Rob was shocked. For a few more minutes he
stared at Josh’s chest as it rose and fell under the faded blue hospital gown.
Josh’s green eye, so dazzling to Rob across a baseball diamond now blinked
dully.

Rob checked to make sure the curtain hid any
sight of them. Reaching out, Rob took Josh’s hand and held it gently for fear
of disturbing the IV tubes that fed his arm. He leaned in close so his head was
almost on the pillow, and he could smell Josh’s hair. 

“Joshua, do you love me?”

The wounded boy turned so his eye locked on
Rob’s. He seemed too startled to respond. “I love you, Josh. More than anything
in my life. More than I ever have anyone. I never understood why people much
cared about much of anything until you came along. If anything happened to you
I’d have no reason to go on living, either. I don’t want to kill myself. But if
you died, I would. So if you love me, please promise me you won’t ever try to
hurt yourself again.”

Josh reached up with non-tubed arm, pulled
Rob’s head to his, and kissed his hair.  The door to the room flew open
and Rob recoiled from the bed.

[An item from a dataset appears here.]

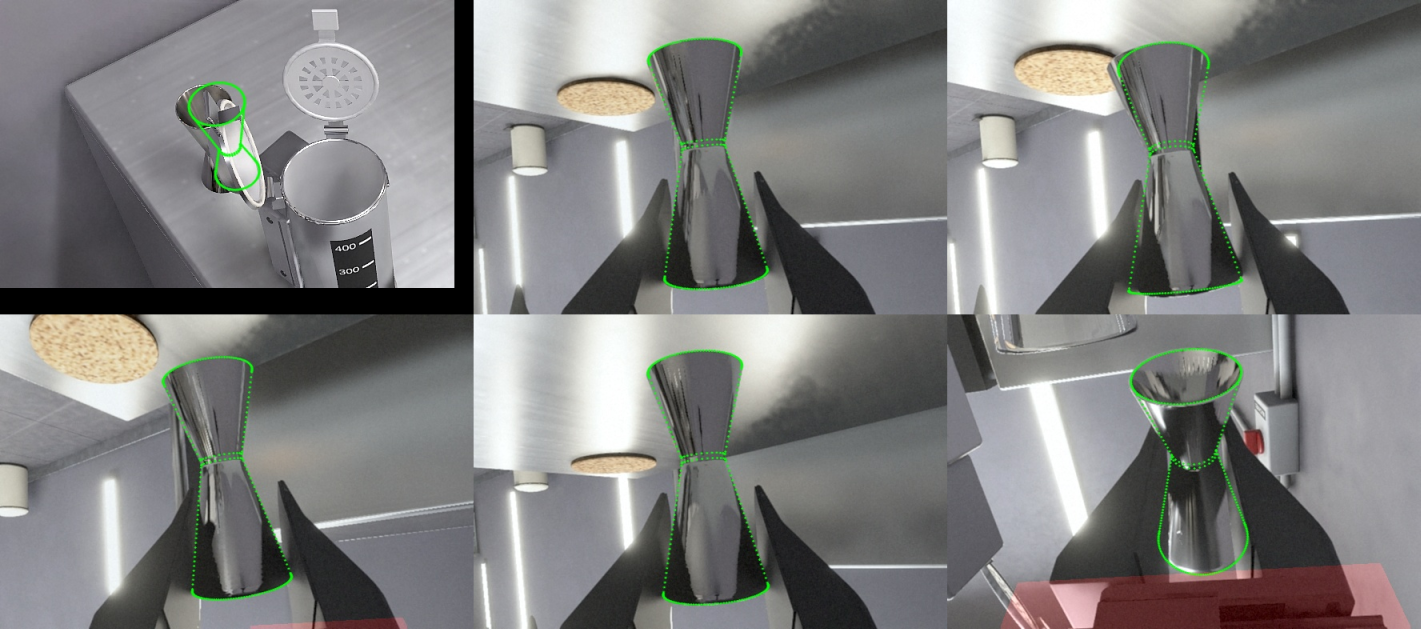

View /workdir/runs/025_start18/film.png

A posse of teenagers descended on the next bed.
Rob turned his head to the window when one of the shaved heads stuck around the
curtain and said, “Wassup, homies?”

When the boy was gone, Rob went back to
Josh’s ear. “I love you. Get well. I want you back. I’ll come again as soon as
I can.”

He quickly kissed the moist, swollen cheek.
Josh grabbed and squeezed Rob’s hand in reply. Rob took a moment to compose
himself then quickly strode out of the room. “’Sup,” Rob said to the guys on
the way out of the room in his best imitation of street-wise hipness.